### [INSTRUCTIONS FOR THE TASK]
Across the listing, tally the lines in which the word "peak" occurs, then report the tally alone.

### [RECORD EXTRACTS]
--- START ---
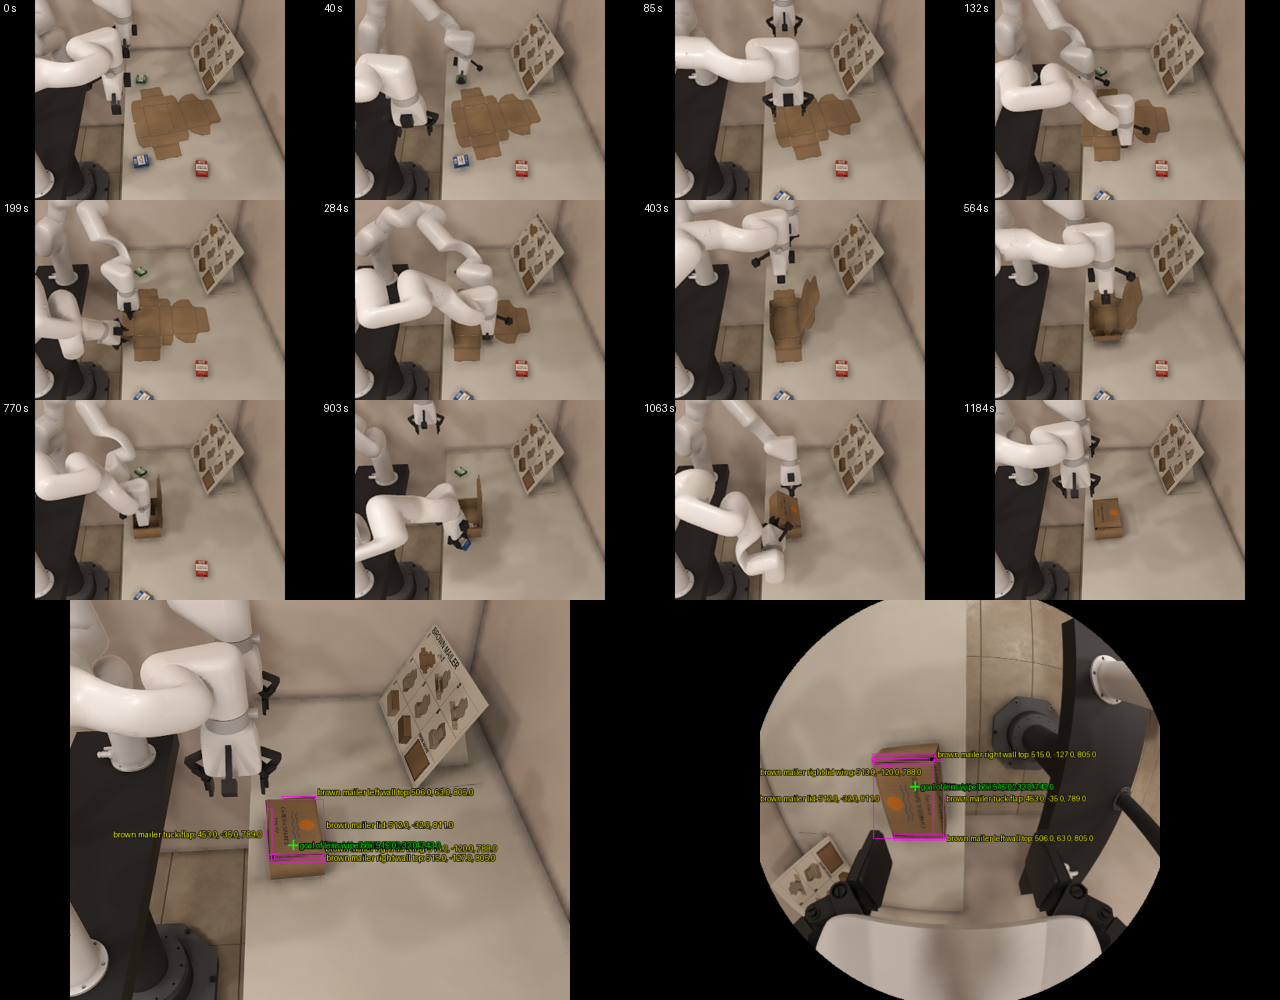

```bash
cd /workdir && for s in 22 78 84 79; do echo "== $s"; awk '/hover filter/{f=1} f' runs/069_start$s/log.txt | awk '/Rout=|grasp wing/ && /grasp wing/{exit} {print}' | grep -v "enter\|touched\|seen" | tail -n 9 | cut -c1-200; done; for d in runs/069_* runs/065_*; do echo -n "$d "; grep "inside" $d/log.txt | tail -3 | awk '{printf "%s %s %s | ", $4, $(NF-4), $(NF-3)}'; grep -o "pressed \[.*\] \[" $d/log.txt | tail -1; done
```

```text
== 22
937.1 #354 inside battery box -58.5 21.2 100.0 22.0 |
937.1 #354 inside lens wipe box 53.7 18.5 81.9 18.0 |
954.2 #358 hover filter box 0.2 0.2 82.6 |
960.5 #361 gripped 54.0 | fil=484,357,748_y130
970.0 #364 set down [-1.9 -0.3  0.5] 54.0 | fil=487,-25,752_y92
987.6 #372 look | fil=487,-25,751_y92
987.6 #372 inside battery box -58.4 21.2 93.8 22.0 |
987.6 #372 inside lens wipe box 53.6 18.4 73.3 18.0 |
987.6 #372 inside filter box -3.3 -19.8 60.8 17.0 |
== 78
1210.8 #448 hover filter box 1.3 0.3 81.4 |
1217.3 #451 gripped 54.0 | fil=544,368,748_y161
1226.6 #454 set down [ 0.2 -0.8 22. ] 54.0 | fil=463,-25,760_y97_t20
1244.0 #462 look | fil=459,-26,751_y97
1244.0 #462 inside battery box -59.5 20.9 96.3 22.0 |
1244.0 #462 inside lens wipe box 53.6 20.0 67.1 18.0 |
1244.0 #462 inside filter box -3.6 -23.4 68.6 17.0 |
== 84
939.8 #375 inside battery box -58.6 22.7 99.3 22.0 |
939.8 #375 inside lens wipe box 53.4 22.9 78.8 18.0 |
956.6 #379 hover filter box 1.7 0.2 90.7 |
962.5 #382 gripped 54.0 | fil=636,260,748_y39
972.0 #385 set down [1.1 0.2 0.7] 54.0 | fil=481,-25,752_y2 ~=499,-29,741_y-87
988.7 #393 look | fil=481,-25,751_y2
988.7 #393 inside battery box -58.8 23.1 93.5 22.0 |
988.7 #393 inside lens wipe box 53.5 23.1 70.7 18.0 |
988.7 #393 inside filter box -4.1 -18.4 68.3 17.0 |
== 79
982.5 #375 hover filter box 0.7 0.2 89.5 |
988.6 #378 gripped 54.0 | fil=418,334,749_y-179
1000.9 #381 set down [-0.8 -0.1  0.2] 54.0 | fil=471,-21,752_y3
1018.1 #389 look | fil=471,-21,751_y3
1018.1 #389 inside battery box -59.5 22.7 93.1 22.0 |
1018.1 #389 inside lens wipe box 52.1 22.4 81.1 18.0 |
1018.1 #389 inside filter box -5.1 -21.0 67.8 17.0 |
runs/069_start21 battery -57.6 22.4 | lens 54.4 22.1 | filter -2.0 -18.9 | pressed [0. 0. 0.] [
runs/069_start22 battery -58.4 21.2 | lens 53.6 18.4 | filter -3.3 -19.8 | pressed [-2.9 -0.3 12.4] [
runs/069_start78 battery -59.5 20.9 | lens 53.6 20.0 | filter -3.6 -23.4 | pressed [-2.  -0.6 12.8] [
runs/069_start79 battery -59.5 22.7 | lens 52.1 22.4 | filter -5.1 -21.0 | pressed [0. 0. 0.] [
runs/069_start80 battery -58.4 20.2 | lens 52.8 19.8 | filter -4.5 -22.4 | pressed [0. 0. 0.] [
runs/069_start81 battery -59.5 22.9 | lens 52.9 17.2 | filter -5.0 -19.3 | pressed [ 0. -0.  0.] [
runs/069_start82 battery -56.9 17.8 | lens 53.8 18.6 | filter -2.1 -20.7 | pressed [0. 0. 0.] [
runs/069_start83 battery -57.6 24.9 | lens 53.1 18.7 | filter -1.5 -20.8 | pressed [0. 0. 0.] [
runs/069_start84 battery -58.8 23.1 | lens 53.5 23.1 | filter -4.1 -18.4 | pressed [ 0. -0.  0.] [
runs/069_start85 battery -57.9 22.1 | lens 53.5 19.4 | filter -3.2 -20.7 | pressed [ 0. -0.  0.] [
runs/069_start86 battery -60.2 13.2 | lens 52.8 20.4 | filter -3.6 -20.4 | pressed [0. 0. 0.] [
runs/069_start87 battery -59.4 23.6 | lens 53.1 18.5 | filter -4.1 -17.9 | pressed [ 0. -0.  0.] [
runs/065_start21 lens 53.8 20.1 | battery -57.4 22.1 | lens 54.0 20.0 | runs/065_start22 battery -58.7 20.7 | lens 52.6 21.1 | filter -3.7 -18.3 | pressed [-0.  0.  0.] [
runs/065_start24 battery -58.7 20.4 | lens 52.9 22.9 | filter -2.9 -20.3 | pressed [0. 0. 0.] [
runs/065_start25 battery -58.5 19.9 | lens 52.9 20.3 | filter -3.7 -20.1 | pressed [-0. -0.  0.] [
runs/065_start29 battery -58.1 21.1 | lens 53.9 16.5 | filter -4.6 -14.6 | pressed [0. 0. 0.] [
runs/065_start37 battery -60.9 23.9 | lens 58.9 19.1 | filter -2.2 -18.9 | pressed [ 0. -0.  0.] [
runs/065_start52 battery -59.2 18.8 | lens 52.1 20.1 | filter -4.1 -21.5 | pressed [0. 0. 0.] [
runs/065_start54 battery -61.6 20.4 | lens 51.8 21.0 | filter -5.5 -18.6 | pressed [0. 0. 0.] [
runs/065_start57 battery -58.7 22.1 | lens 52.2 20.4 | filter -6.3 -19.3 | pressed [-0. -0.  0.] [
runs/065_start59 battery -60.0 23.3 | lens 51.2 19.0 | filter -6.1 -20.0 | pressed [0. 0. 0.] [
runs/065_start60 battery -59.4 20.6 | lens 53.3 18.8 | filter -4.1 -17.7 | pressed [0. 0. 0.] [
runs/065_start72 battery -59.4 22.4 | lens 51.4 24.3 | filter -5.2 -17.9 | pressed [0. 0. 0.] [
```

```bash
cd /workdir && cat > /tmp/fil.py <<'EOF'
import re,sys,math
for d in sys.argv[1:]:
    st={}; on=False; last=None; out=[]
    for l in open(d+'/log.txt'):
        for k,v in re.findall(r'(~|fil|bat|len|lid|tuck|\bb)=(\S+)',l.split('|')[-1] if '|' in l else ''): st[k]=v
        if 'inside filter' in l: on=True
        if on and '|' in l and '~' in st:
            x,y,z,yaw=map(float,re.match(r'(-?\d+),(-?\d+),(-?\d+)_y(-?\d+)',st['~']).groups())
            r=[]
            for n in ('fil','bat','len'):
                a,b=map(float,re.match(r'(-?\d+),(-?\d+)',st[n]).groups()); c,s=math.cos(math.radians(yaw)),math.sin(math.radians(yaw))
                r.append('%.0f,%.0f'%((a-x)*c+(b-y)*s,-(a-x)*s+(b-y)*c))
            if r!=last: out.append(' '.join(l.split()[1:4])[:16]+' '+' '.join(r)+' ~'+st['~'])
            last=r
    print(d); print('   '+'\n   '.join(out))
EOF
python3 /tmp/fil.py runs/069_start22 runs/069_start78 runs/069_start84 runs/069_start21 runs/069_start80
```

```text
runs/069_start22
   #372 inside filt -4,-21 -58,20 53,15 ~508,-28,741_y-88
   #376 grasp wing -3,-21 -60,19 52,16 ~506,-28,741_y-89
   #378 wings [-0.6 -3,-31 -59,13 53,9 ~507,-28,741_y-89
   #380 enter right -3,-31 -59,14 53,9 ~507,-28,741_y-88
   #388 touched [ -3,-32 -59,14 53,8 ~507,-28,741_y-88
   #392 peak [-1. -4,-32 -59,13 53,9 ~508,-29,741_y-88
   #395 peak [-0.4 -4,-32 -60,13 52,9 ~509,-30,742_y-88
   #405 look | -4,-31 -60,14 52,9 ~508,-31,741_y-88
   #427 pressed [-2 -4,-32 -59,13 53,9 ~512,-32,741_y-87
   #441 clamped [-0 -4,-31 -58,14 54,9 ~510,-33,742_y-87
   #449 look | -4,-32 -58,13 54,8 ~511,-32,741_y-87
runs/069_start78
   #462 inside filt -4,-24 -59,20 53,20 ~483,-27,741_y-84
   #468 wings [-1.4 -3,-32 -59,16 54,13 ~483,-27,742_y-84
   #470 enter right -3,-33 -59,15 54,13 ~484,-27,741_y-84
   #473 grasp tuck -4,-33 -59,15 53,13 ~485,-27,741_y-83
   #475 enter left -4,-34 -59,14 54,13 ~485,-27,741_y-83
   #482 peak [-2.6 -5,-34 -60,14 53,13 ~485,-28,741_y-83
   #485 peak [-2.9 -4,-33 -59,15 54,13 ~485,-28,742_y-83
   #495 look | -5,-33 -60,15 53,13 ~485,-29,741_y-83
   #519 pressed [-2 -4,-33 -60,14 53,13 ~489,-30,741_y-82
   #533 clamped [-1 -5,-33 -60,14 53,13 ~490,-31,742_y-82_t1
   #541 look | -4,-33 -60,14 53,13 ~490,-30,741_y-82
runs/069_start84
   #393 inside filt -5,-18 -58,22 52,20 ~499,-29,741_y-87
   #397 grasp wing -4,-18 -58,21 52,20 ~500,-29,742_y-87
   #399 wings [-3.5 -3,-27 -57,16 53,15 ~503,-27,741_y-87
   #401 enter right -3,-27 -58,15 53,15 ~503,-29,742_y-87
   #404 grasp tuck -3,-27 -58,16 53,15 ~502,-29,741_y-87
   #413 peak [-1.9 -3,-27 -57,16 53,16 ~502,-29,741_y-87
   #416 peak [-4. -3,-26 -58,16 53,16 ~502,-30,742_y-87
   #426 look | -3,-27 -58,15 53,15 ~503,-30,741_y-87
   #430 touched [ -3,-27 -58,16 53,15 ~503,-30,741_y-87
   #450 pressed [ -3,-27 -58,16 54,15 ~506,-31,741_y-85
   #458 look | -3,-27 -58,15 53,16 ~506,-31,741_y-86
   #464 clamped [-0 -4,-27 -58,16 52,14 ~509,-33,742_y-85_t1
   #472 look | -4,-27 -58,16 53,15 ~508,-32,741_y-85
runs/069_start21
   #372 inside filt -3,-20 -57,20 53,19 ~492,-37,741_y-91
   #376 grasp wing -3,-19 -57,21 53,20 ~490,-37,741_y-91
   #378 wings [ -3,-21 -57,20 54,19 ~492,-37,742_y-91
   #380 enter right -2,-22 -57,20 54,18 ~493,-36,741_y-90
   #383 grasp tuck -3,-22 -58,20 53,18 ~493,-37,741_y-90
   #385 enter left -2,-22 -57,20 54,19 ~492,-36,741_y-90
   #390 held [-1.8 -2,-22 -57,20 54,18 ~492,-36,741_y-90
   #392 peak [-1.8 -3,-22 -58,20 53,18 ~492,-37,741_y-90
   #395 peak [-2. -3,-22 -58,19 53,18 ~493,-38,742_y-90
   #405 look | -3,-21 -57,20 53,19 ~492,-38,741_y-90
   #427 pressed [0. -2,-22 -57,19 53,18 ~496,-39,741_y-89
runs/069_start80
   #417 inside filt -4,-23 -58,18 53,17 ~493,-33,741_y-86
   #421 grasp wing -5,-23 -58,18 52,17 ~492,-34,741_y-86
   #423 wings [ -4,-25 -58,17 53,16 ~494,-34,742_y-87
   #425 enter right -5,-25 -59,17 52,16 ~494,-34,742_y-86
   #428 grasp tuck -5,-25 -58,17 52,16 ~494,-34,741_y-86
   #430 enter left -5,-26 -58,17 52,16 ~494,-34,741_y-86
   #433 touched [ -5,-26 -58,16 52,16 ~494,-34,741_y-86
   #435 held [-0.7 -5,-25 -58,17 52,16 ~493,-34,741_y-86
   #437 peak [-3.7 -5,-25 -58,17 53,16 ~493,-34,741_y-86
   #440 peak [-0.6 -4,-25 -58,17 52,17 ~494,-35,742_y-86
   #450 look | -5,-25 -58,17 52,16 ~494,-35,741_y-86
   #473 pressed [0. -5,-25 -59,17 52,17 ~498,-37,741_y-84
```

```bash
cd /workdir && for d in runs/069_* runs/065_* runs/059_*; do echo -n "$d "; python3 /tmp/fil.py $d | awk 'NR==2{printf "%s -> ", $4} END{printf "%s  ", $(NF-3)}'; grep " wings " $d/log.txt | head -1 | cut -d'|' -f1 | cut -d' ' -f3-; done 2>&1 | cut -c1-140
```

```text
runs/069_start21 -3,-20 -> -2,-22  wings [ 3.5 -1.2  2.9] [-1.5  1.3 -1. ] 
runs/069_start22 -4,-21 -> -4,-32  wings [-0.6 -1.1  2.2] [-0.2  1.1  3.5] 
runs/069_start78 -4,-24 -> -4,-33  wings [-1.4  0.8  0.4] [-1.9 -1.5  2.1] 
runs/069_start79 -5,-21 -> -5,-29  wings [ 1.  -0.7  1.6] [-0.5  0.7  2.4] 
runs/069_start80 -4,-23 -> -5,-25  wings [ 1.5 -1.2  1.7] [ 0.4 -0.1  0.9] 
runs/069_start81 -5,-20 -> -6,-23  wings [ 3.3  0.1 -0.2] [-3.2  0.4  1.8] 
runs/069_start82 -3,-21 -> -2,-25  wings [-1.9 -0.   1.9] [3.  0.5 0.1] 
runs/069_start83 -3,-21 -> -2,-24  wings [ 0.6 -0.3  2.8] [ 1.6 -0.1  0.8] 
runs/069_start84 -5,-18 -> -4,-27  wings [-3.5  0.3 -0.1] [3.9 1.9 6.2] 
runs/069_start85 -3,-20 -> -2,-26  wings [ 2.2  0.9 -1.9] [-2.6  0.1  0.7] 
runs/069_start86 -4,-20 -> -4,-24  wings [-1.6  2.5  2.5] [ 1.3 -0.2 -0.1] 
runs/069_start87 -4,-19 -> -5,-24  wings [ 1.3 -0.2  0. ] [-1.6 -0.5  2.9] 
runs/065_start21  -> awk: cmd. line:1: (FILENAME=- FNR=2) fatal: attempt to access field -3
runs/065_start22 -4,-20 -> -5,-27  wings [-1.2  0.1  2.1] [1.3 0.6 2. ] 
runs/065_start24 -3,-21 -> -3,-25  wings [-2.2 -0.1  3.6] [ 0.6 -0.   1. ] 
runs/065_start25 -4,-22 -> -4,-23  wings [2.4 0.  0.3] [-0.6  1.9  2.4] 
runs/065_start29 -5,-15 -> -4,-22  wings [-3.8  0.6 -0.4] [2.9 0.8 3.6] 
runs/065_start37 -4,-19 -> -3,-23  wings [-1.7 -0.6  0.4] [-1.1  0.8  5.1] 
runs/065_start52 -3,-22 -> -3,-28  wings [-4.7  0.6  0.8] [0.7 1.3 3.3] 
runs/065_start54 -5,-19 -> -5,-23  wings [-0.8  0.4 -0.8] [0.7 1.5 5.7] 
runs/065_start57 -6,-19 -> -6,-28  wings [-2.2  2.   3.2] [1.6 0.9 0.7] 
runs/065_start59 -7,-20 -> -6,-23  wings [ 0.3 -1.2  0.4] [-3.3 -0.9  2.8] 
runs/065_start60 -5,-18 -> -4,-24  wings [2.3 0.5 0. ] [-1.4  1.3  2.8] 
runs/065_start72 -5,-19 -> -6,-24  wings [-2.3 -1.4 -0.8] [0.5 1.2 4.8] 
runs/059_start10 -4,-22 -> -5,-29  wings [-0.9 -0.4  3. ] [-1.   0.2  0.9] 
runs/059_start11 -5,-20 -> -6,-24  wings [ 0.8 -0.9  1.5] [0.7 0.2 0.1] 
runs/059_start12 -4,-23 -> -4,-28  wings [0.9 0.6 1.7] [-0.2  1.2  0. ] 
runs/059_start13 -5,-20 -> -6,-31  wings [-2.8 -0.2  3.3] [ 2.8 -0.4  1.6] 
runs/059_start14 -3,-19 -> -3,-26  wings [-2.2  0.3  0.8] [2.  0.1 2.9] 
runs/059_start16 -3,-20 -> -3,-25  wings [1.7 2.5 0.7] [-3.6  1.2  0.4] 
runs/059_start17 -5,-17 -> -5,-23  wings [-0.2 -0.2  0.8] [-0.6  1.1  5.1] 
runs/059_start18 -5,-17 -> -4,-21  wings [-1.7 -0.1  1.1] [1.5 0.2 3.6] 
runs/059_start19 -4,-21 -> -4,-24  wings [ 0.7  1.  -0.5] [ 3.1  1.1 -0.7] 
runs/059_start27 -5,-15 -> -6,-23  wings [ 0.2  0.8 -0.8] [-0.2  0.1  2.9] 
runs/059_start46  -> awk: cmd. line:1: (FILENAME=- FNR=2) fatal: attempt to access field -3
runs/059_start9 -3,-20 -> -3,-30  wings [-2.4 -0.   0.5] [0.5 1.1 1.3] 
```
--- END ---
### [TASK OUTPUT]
10